L’esimente si può ravvisare nel caso estremo di nudus minister (in particolare, l’appaltatore opera come c.d. nudus minister e  va esente da responsabilità laddove il committente, pur reso edotto delle carenze e degli errori, gli richieda di dare egualmente esecuzione al progetto o gli ribadisca le indicazioni).

Il fulcro della questione torna, dunque, alla prova delle eventuali istruzioni vincolanti del committente e della necessità che l’intero processo di istruzione del P.E. sia, anche mediante verbali di riunioni per la Qualità, ad essere tracciato e ricostruibili in caso di successive varianti 

Non sempre, tuttavia, l’istruttoria del P.E. espone chiaramente le matrici di responsabilità, trincerandosi spesso i Committenti nella richiesta di riduzione del costo dell’intervento, senza  precisare (strumentalmente) su quali previsioni e come intervenire.

Ma il riconoscimento, in sede di progettazione esecutiva, di una omissione del progetto definitivo risveglia, nel Committente (che ha da poco – con la firma del contratto -  cessato la veste di stazione appaltante) non giustificati timori di violazione della par condicio che, sommati alla cronica carenza finanziaria fanno propendere per l’adozione della variante non in sede di progettazione ma in sede esecutiva.

Ebbene, se la variante è necessaria e non riferibile ad un errore progettuale (e tale è la caratteristica della pressoché totalità delle varianti in sede esecutiva…), si è in presenza, semplicemente, di un rinvio del momento in cui sarà noto il reale costo dell’opera.
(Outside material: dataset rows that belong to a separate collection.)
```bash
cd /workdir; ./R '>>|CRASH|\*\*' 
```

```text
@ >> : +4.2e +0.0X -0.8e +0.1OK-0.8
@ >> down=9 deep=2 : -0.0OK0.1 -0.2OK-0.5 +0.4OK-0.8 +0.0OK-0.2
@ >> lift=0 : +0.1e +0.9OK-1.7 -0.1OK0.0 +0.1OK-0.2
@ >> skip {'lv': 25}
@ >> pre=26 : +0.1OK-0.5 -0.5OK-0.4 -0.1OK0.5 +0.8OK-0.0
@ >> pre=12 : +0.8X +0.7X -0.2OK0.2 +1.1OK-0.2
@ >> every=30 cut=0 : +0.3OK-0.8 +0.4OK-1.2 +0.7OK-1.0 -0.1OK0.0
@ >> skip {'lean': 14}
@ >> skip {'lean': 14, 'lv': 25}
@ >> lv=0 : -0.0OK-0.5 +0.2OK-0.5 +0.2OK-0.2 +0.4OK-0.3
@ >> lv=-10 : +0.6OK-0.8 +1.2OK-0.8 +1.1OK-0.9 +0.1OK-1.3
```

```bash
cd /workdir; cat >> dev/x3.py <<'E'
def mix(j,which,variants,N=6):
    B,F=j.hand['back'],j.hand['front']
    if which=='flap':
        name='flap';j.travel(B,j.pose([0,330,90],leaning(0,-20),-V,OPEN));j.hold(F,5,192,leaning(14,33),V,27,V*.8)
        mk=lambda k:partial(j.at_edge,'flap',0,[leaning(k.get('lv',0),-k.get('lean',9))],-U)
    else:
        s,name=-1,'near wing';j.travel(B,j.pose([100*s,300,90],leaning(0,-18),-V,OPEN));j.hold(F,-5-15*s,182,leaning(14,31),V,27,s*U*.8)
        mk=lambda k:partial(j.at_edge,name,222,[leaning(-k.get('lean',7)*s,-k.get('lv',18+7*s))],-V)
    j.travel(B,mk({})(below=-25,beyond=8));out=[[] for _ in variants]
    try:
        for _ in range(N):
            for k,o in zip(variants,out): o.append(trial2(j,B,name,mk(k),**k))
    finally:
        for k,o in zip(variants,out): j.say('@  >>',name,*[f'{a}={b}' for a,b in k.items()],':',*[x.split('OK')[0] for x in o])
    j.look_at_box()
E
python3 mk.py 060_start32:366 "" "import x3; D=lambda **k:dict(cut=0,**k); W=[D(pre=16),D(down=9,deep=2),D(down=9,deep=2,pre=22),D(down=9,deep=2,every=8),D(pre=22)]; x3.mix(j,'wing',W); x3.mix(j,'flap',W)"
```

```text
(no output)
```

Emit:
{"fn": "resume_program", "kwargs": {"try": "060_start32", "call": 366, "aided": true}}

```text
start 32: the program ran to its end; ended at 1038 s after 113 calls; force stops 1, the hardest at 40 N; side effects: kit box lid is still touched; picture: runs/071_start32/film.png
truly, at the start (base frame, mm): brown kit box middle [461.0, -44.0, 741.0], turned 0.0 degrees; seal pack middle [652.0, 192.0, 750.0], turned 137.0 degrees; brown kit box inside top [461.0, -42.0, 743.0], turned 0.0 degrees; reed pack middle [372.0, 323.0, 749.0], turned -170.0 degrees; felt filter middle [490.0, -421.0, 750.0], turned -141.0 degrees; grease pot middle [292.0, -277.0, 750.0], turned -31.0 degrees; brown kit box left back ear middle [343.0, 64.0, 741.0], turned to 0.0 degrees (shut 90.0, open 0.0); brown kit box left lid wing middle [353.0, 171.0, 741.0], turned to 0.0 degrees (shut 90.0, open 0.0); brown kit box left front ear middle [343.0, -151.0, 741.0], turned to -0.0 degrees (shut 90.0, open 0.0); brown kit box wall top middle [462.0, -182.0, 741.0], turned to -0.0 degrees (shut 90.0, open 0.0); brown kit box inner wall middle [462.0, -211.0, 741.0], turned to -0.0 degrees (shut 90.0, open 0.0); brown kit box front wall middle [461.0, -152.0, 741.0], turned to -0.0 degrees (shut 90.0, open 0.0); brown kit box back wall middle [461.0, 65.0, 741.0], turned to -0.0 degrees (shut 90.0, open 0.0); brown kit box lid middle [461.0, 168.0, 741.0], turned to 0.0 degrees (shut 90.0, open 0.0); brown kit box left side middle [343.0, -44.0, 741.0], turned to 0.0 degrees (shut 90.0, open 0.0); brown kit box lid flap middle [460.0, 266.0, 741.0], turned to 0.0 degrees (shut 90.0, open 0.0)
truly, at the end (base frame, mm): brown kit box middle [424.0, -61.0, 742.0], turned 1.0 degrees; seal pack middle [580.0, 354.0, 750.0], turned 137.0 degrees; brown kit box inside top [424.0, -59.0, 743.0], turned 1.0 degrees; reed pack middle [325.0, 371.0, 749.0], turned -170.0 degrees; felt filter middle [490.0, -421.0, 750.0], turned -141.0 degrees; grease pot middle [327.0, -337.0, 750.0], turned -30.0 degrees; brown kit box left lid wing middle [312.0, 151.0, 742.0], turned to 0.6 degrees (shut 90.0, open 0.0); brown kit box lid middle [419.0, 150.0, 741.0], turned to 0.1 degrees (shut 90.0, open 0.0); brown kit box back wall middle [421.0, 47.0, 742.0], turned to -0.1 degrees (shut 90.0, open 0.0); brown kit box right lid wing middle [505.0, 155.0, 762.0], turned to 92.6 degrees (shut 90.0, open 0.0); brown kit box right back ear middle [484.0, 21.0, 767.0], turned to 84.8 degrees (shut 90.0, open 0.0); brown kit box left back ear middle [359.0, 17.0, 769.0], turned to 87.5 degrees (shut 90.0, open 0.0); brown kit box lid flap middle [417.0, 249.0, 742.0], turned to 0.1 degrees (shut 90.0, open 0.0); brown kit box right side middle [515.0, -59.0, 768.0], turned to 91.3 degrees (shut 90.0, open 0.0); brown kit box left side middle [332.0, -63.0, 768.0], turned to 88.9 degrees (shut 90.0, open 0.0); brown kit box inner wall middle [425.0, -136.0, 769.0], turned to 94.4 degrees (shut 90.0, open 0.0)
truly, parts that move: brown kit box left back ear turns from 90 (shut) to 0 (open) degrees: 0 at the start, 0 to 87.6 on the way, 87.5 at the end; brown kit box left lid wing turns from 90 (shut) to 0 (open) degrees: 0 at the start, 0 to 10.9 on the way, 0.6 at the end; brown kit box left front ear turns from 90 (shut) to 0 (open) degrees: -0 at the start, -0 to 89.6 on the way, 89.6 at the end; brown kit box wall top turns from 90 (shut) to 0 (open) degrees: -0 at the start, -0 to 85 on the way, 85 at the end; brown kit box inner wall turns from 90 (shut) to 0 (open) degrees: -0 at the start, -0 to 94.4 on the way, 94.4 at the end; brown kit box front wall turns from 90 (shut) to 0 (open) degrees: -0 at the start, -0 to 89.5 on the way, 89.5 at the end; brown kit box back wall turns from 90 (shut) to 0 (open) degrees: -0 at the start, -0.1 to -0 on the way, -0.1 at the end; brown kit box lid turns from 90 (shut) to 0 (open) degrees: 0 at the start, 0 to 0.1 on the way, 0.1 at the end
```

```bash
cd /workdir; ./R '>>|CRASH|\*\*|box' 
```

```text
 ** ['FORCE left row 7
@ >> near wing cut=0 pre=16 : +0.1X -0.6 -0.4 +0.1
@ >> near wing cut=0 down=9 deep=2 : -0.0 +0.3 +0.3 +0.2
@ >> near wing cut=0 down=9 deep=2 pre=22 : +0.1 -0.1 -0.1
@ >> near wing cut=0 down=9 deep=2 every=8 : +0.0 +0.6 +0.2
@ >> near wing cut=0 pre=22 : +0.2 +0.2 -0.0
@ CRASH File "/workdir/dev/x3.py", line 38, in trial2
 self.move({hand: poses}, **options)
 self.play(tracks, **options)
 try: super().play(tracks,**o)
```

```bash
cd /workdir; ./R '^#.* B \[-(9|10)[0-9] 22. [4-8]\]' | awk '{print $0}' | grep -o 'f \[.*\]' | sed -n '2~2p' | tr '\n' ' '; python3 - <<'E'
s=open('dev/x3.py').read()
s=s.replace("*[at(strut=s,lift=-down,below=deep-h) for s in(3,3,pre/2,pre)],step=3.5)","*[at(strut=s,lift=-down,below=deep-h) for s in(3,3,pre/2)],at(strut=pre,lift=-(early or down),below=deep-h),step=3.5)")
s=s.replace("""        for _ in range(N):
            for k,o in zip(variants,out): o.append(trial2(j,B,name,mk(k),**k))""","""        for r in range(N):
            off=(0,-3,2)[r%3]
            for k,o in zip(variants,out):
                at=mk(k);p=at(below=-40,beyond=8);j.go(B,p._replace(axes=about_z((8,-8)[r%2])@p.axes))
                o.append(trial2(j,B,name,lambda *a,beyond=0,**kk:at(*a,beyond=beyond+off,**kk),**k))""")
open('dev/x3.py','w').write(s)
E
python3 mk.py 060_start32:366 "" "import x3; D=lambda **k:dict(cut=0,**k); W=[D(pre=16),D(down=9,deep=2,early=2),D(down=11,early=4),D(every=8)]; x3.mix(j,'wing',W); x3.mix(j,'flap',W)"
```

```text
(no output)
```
In altri termini, il costo delle lavorazioni suppletive rappresenta (tendenzialmente) una costante sia se fatto emerge in sede di progettazione esecutiva, sia che emerga in sede esecutiva.

Quello che non è invariabile è, purtroppo, il fattore tempo : l’adozione di una variante in corso d’opera comporta significativi perditempo in ragione della lentezza decisionale del committente pubblico, da un lato e dalla difficoltosa ricerca delle  risorse suppletive.

E’ qui che si annida il baco degli extracosti, derivanti dal danno sociale per l’indisponibilità dell’opera, costi sociali per la sicurezza e, infine, dalle richieste risarcitorie dell’appaltatore che si trova a sostenere i costi per un periodo più ampio di quello preventivato in sede di gara  ed a postergare i ricavi in misura speculare.

Un effettiva tracciabilità delle scelte operate in sede di redazione ed approvazione della progettazione esecutiva potrebbe costituire una formidabile  spinta ad anticipare, appunto nella fase progettuale, l’adozione di quelle stesse varianti poi adottate in fase esecutiva e, al contempo, a semplificare la risoluzione delle (a  quel punto residue) controversie per claims in corso d’opera.

(*) tratto dall’intervento svolto dall’Avv. Massimo Frontoni il 5 giugno 2014 al XXV Convegno Nazionale di Geotecnica - “La geotecnica nella difesa del territorio e delle infrastrutture dalle calamità naturali”, organizzato da AGI - Associazione Geotecnica Italiana, tenutosi a Baveno.